The valve control, not shown, applies a pressure to the connector 13 , the connector 15 being connected to the liquid reservoir and thus being depressurized. The pressure propagates through the channels 53 , 51 , 50 a and 50 , where housing 19 is put under pressure through a gap 93 between the piston 21 and the Schaltge. Since the chamber 57 is depressurized, a force acting on the housing 19 against the piston 95 acts on the piston, which displaces the piston 21 to the rear. In this way, only the channel 48 is separated from the pressure side 50 and a little later, in the lower stop position, a connection to the liquid storage device is created on the channel 55 . In the lower stop position, the channels 67 on the channel 50 , 50 a and 51 are connected to the pressure side, whereby the same pressure situation has arisen as in the channel 69 and in the inner tube 46 during the forward stroke, with the difference that the parts 21 , 27 , 29 and 33 are shifted. Now, due to the recesses 41 and 42 , the hammer 7 again executes the striking movement in the opposite direction.

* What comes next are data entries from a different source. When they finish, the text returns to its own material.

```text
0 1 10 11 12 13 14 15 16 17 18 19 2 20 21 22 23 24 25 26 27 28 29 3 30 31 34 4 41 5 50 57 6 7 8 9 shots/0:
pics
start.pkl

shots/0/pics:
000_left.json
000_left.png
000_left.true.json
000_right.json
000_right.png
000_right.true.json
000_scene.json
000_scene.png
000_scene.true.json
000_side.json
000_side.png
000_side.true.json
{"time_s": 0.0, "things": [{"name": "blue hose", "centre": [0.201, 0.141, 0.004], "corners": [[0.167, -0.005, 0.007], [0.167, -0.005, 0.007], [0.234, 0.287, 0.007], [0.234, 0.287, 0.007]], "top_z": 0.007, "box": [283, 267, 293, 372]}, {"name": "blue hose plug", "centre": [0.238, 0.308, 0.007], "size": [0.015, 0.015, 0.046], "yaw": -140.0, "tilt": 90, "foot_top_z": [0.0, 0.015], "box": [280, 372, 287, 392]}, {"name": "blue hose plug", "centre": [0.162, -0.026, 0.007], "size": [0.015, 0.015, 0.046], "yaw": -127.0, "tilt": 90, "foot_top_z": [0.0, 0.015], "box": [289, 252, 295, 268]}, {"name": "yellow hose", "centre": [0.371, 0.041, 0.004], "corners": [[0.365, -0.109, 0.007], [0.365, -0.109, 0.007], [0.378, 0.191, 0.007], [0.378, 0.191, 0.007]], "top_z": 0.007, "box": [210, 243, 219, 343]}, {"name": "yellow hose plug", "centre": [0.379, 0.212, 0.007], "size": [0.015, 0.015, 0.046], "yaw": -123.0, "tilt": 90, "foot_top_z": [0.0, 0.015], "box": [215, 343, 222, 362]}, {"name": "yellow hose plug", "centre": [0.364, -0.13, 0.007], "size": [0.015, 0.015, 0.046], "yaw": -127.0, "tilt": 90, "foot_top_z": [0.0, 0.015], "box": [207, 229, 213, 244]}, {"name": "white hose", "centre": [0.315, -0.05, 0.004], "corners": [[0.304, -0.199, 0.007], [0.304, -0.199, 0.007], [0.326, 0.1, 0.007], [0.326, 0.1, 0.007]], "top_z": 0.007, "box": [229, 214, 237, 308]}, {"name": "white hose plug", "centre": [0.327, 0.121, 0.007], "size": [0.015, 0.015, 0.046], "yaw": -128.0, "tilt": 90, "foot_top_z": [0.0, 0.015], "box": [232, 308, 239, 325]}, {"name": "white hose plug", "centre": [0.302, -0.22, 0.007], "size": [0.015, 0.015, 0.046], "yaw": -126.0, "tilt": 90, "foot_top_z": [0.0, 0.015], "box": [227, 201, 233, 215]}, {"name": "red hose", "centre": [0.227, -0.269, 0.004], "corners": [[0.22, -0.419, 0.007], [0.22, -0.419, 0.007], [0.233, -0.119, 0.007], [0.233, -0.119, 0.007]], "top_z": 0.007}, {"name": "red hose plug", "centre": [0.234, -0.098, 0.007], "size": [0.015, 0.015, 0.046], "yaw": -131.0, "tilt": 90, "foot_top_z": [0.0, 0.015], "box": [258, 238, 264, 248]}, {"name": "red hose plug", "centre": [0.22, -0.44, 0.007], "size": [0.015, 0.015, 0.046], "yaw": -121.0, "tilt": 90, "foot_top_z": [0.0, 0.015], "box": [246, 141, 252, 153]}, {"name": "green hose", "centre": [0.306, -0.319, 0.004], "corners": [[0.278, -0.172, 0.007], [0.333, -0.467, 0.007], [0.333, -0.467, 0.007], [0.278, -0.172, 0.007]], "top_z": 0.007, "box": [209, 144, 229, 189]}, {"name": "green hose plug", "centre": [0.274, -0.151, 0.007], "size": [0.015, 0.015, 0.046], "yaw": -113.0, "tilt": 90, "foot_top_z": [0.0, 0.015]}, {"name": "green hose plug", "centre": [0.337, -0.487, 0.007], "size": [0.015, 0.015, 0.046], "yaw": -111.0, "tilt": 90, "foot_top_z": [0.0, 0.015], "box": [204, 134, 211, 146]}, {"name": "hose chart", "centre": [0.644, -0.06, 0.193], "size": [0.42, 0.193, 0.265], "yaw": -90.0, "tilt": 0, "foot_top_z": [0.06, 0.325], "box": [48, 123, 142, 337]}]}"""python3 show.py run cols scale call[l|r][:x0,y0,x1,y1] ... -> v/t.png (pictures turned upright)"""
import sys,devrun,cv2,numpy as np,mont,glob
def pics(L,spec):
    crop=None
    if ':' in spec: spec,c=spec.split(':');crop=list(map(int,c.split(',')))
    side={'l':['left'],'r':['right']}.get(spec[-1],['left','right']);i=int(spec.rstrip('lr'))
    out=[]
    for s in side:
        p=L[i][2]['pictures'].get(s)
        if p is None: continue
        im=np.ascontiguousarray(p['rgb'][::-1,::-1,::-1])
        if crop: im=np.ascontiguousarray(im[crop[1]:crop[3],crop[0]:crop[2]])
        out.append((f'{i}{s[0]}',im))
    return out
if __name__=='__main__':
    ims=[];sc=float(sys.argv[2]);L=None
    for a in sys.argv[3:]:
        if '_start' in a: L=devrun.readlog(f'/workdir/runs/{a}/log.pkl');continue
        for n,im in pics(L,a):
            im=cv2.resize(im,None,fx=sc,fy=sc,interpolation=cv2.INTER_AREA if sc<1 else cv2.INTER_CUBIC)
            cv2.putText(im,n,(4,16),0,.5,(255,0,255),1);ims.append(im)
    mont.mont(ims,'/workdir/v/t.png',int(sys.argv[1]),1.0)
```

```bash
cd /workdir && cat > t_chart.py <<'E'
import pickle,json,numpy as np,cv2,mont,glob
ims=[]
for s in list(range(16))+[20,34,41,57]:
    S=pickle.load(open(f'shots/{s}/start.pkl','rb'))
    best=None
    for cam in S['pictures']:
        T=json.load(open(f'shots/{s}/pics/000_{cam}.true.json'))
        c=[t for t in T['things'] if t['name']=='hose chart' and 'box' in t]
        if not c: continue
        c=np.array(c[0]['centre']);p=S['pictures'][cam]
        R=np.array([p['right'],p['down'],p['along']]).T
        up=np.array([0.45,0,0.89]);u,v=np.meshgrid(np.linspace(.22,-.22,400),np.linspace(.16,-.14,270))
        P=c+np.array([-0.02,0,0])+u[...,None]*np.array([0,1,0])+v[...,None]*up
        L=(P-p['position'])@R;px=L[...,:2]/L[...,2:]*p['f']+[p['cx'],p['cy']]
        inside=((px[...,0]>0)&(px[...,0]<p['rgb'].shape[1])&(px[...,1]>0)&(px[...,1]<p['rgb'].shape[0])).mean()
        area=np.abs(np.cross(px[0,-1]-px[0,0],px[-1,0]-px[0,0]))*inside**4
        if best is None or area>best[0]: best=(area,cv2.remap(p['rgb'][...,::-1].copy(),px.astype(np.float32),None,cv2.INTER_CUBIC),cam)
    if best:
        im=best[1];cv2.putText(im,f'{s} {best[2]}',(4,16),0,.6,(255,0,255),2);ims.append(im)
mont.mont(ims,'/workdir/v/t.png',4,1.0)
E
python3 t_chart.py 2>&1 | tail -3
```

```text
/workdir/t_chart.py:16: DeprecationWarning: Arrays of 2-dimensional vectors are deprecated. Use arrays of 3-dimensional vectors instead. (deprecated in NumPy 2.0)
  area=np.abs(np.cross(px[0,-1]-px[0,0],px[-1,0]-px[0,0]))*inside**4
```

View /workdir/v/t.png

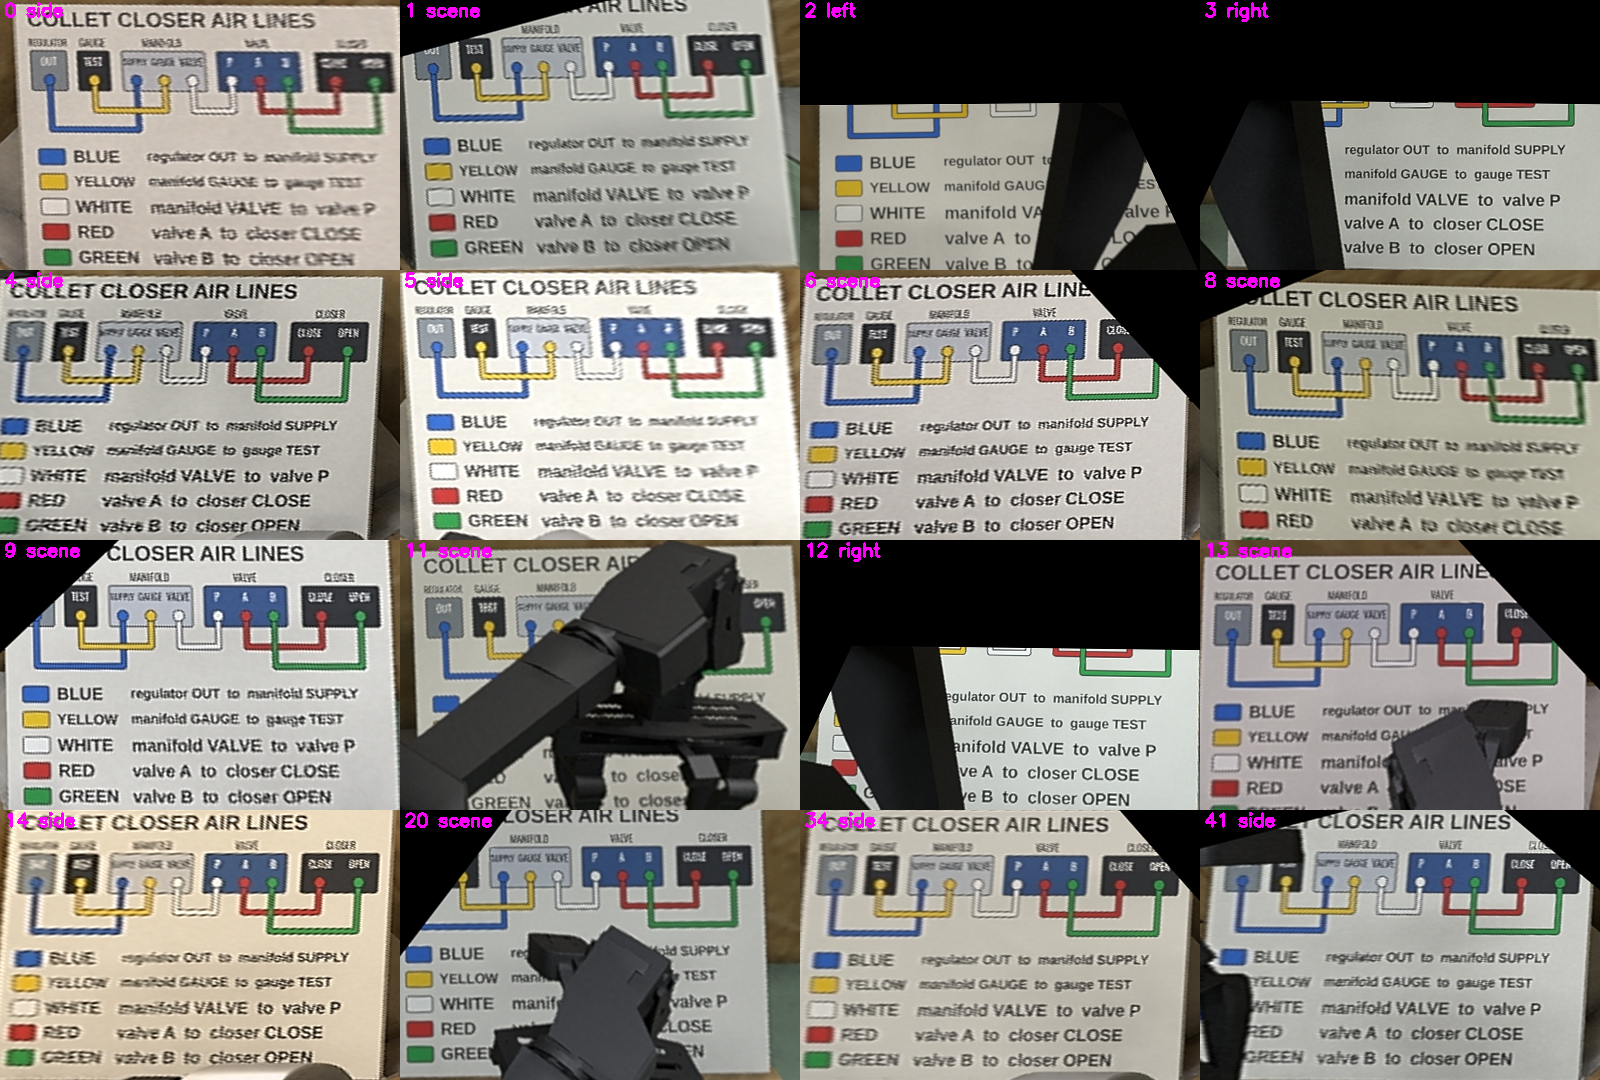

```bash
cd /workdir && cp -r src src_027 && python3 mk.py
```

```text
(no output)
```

The claims also include other underground workers Displacement devices, e.g. B. for breaking and maintenance installation of sewer pipes and cast iron pipes without Digging.

Claims (2)

1. Hydraulically driven, underground working displacement device with a casing ( 9 ) surrounding a hydraulic hammer mechanism with a linearly displaceable hammer ( 7 ), which flows in under pressure via a hydraulic hose ( 15 or 13 ) and unpressurized via a second hydraulic hose ( 13 or 15 ) flowing pressure oil performs a forward and backward movement with a stroke against either a front or rear attachment point ( 3 or 64 ) inside the device, the change of the attachment point ( 3 ; 64 ) by means of axial displacement of a tube ( 27 ) can take place, which extends axially in the middle of the hammer ( 7 ), and the pressure oil can be supplied via one of the two hydraulic hoses ( 13 , 15 ) by actuating a valve in which the connecting line ( 13 , 15 ) for the inlet of Oil under pressure and the connecting line ( 15 , 13 ) for unpressurized discharge to a liquid reservoir ver be exchanged, which device has a hose connector ( 13 , 15 ) for each hose, each connector being connected to a pressure oil channel through which pressure oil flows from one side of a piston ( 21 ) attached to the tube ( 27 ) and which has at least one Contains pressure oil chamber with access to the interior of the tube, characterized in that the piston ( 21 ) on the side opposite the tube ( 27 ) is closed and that in the case of several, connected channels and cavities in the device and the piston ( 21 ) formed pressure oil connections ( 48 , 50 , 50 a, 51 , 53 ; 55 , 57 , 59 , 61 ) in the section between the two connecting pieces ( 13 , 15 ) and the piston ( 21 ) are completely separated in terms of flow technology. 2. Displacement device according to claim 1, characterized in that the closed side of the piston ( 21 ) with respect to the tube ( 27 ) is provided with a tubular extension ( 21 a), the diameter of which is smaller than that of the piston and in which there is a displaceable cylinder (23) which separates a hermetically-closing chamber (24) on the piston-distant end (21) of an oil-filled chamber (25) near the piston (21), said chamber (25) connected to said pressure oil passage system before direction is.